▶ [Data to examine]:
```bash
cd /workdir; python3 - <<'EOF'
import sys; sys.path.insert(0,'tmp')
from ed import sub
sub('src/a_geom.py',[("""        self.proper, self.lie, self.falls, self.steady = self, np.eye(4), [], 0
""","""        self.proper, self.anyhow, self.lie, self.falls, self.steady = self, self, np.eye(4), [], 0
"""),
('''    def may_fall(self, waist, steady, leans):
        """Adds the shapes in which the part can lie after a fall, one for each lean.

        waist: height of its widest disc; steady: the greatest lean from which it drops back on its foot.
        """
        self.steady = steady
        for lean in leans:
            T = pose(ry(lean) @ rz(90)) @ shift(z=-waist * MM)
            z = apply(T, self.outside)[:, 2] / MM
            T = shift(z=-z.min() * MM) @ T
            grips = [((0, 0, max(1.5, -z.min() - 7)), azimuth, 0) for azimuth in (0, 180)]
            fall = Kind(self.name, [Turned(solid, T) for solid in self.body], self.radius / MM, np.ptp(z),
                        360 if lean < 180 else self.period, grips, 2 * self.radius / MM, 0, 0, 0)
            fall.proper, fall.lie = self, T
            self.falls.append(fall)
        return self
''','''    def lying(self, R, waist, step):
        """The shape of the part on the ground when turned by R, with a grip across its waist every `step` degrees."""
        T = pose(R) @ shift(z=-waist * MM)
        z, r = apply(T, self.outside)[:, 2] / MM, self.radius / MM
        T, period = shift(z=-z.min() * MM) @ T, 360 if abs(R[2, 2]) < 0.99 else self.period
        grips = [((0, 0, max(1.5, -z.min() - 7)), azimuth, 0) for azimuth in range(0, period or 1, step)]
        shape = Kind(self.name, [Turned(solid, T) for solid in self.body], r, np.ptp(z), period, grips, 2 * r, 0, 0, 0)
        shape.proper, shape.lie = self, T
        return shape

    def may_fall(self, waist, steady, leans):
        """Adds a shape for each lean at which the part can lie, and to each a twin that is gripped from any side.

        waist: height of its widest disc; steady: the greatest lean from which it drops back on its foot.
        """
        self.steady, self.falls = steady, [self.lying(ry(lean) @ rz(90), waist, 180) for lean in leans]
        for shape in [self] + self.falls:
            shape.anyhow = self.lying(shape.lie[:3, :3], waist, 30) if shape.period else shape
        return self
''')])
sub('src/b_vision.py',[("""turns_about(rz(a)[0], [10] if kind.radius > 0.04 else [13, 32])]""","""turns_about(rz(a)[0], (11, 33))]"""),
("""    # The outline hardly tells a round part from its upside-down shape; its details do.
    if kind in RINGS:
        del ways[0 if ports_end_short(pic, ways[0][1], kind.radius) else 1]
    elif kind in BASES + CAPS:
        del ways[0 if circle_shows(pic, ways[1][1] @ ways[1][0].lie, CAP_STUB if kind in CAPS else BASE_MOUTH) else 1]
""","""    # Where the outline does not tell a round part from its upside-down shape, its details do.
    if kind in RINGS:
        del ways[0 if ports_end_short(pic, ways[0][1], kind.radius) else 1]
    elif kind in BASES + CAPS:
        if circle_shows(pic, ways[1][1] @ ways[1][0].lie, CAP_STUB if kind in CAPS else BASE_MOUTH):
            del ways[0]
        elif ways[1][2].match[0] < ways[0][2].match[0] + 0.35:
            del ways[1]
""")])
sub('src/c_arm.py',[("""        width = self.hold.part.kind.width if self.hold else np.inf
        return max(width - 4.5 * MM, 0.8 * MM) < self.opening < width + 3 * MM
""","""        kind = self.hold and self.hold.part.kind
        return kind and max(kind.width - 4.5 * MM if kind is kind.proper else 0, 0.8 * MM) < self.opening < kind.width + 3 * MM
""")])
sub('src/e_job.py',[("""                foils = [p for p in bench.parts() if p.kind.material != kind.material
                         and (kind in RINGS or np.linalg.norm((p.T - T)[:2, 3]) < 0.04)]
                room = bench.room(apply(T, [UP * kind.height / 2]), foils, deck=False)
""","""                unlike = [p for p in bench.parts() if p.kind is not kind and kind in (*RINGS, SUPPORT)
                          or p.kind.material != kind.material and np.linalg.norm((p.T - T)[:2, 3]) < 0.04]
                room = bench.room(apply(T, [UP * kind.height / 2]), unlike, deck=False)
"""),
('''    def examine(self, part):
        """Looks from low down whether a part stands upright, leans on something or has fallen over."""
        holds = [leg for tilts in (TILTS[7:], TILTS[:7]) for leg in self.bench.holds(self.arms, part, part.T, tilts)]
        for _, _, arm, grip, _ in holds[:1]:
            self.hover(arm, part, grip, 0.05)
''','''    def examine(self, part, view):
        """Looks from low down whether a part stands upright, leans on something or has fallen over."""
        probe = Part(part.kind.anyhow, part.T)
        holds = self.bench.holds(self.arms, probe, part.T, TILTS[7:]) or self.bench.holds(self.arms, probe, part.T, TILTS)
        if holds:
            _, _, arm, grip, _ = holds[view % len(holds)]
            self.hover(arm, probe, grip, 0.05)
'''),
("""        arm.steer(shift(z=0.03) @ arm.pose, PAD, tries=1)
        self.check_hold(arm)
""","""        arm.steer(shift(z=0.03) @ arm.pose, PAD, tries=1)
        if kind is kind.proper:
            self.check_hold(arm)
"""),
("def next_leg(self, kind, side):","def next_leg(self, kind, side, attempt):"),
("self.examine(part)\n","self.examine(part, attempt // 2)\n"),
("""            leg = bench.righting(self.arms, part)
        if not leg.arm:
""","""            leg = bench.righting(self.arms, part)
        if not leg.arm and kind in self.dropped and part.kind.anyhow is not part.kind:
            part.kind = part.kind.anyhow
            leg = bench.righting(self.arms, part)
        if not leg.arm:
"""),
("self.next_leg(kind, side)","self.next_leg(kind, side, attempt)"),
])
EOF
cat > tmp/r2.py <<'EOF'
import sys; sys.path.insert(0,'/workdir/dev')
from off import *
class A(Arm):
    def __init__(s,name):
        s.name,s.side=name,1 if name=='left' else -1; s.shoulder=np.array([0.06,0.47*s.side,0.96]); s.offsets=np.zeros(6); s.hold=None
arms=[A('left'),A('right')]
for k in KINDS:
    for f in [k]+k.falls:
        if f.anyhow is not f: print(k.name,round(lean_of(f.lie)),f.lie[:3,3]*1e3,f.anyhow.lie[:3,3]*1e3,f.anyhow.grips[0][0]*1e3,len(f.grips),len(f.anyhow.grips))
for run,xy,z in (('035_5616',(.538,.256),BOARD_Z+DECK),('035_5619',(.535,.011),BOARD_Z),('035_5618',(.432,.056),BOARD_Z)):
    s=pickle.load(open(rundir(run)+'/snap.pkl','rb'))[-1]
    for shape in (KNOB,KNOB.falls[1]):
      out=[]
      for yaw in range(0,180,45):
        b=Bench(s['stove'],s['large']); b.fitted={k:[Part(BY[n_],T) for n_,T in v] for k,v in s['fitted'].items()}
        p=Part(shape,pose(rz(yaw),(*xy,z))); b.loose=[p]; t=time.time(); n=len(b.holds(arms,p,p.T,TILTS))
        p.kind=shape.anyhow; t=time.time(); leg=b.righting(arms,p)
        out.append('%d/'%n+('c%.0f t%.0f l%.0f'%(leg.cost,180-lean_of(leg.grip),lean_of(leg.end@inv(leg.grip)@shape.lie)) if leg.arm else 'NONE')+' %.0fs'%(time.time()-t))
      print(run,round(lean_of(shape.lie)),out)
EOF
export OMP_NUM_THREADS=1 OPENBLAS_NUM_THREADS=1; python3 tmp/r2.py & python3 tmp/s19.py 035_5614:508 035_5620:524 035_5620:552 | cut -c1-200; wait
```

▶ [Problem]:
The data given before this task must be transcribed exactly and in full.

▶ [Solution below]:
```bash
cd /workdir; python3 - <<'EOF'
import sys; sys.path.insert(0,'tmp')
from ed import sub
sub('src/a_geom.py',[("""        self.proper, self.lie, self.falls, self.steady = self, np.eye(4), [], 0
""","""        self.proper, self.anyhow, self.lie, self.falls, self.steady = self, self, np.eye(4), [], 0
"""),
('''    def may_fall(self, waist, steady, leans):
        """Adds the shapes in which the part can lie after a fall, one for each lean.

        waist: height of its widest disc; steady: the greatest lean from which it drops back on its foot.
        """
        self.steady = steady
        for lean in leans:
            T = pose(ry(lean) @ rz(90)) @ shift(z=-waist * MM)
            z = apply(T, self.outside)[:, 2] / MM
            T = shift(z=-z.min() * MM) @ T
            grips = [((0, 0, max(1.5, -z.min() - 7)), azimuth, 0) for azimuth in (0, 180)]
            fall = Kind(self.name, [Turned(solid, T) for solid in self.body], self.radius / MM, np.ptp(z),
                        360 if lean < 180 else self.period, grips, 2 * self.radius / MM, 0, 0, 0)
            fall.proper, fall.lie = self, T
            self.falls.append(fall)
        return self
''','''    def lying(self, R, waist, step):
        """The shape of the part on the ground when turned by R, with a grip across its waist every `step` degrees."""
        T = pose(R) @ shift(z=-waist * MM)
        z, r = apply(T, self.outside)[:, 2] / MM, self.radius / MM
        T, period = shift(z=-z.min() * MM) @ T, 360 if abs(R[2, 2]) < 0.99 else self.period
        grips = [((0, 0, max(1.5, -z.min() - 7)), azimuth, 0) for azimuth in range(0, period or 1, step)]
        shape = Kind(self.name, [Turned(solid, T) for solid in self.body], r, np.ptp(z), period, grips, 2 * r, 0, 0, 0)
        shape.proper, shape.lie = self, T
        return shape

    def may_fall(self, waist, steady, leans):
        """Adds a shape for each lean at which the part can lie, and to each a twin that is gripped from any side.

        waist: height of its widest disc; steady: the greatest lean from which it drops back on its foot.
        """
        self.steady, self.falls = steady, [self.lying(ry(lean) @ rz(90), waist, 180) for lean in leans]
        for shape in [self] + self.falls:
            shape.anyhow = self.lying(shape.lie[:3, :3], waist, 30) if shape.period else shape
        return self
''')])
sub('src/b_vision.py',[("""turns_about(rz(a)[0], [10] if kind.radius > 0.04 else [13, 32])]""","""turns_about(rz(a)[0], (11, 33))]"""),
("""    # The outline hardly tells a round part from its upside-down shape; its details do.
    if kind in RINGS:
        del ways[0 if ports_end_short(pic, ways[0][1], kind.radius) else 1]
    elif kind in BASES + CAPS:
        del ways[0 if circle_shows(pic, ways[1][1] @ ways[1][0].lie, CAP_STUB if kind in CAPS else BASE_MOUTH) else 1]
""","""    # Where the outline does not tell a round part from its upside-down shape, its details do.
    if kind in RINGS:
        del ways[0 if ports_end_short(pic, ways[0][1], kind.radius) else 1]
    elif kind in BASES + CAPS:
        if circle_shows(pic, ways[1][1] @ ways[1][0].lie, CAP_STUB if kind in CAPS else BASE_MOUTH):
            del ways[0]
        elif ways[1][2].match[0] < ways[0][2].match[0] + 0.35:
            del ways[1]
""")])
sub('src/c_arm.py',[("""        width = self.hold.part.kind.width if self.hold else np.inf
        return max(width - 4.5 * MM, 0.8 * MM) < self.opening < width + 3 * MM
""","""        kind = self.hold and self.hold.part.kind
        return kind and max(kind.width - 4.5 * MM if kind is kind.proper else 0, 0.8 * MM) < self.opening < kind.width + 3 * MM
""")])
sub('src/e_job.py',[("""                foils = [p for p in bench.parts() if p.kind.material != kind.material
                         and (kind in RINGS or np.linalg.norm((p.T - T)[:2, 3]) < 0.04)]
                room = bench.room(apply(T, [UP * kind.height / 2]), foils, deck=False)
""","""                unlike = [p for p in bench.parts() if p.kind is not kind and kind in (*RINGS, SUPPORT)
                          or p.kind.material != kind.material and np.linalg.norm((p.T - T)[:2, 3]) < 0.04]
                room = bench.room(apply(T, [UP * kind.height / 2]), unlike, deck=False)
"""),
('''    def examine(self, part):
        """Looks from low down whether a part stands upright, leans on something or has fallen over."""
        holds = [leg for tilts in (TILTS[7:], TILTS[:7]) for leg in self.bench.holds(self.arms, part, part.T, tilts)]
        for _, _, arm, grip, _ in holds[:1]:
            self.hover(arm, part, grip, 0.05)
''','''    def examine(self, part, view):
        """Looks from low down whether a part stands upright, leans on something or has fallen over."""
        probe = Part(part.kind.anyhow, part.T)
        holds = self.bench.holds(self.arms, probe, part.T, TILTS[7:]) or self.bench.holds(self.arms, probe, part.T, TILTS)
        if holds:
            _, _, arm, grip, _ = holds[view % len(holds)]
            self.hover(arm, probe, grip, 0.05)
'''),
("""        arm.steer(shift(z=0.03) @ arm.pose, PAD, tries=1)
        self.check_hold(arm)
""","""        arm.steer(shift(z=0.03) @ arm.pose, PAD, tries=1)
        if kind is kind.proper:
            self.check_hold(arm)
"""),
("def next_leg(self, kind, side):","def next_leg(self, kind, side, attempt):"),
("self.examine(part)\n","self.examine(part, attempt // 2)\n"),
("""            leg = bench.righting(self.arms, part)
        if not leg.arm:
""","""            leg = bench.righting(self.arms, part)
        if not leg.arm and kind in self.dropped and part.kind.anyhow is not part.kind:
            part.kind = part.kind.anyhow
            leg = bench.righting(self.arms, part)
        if not leg.arm:
"""),
("self.next_leg(kind, side)","self.next_leg(kind, side, attempt)"),
])
EOF
cat > tmp/r2.py <<'EOF'
import sys; sys.path.insert(0,'/workdir/dev')
from off import *
class A(Arm):
    def __init__(s,name):
        s.name,s.side=name,1 if name=='left' else -1; s.shoulder=np.array([0.06,0.47*s.side,0.96]); s.offsets=np.zeros(6); s.hold=None
arms=[A('left'),A('right')]
for k in KINDS:
    for f in [k]+k.falls:
        if f.anyhow is not f: print(k.name,round(lean_of(f.lie)),f.lie[:3,3]*1e3,f.anyhow.lie[:3,3]*1e3,f.anyhow.grips[0][0]*1e3,len(f.grips),len(f.anyhow.grips))
for run,xy,z in (('035_5616',(.538,.256),BOARD_Z+DECK),('035_5619',(.535,.011),BOARD_Z),('035_5618',(.432,.056),BOARD_Z)):
    s=pickle.load(open(rundir(run)+'/snap.pkl','rb'))[-1]
    for shape in (KNOB,KNOB.falls[1]):
      out=[]
      for yaw in range(0,180,45):
        b=Bench(s['stove'],s['large']); b.fitted={k:[Part(BY[n_],T) for n_,T in v] for k,v in s['fitted'].items()}
        p=Part(shape,pose(rz(yaw),(*xy,z))); b.loose=[p]; t=time.time(); n=len(b.holds(arms,p,p.T,TILTS))
        p.kind=shape.anyhow; t=time.time(); leg=b.righting(arms,p)
        out.append('%d/'%n+('c%.0f t%.0f l%.0f'%(leg.cost,180-lean_of(leg.grip),lean_of(leg.end@inv(leg.grip)@shape.lie)) if leg.arm else 'NONE')+' %.0fs'%(time.time()-t))
      print(run,round(lean_of(shape.lie)),out)
EOF
export OMP_NUM_THREADS=1 OPENBLAS_NUM_THREADS=1; python3 tmp/r2.py & python3 tmp/s19.py 035_5614:508 035_5620:524 035_5620:552 | cut -c1-200; wait
```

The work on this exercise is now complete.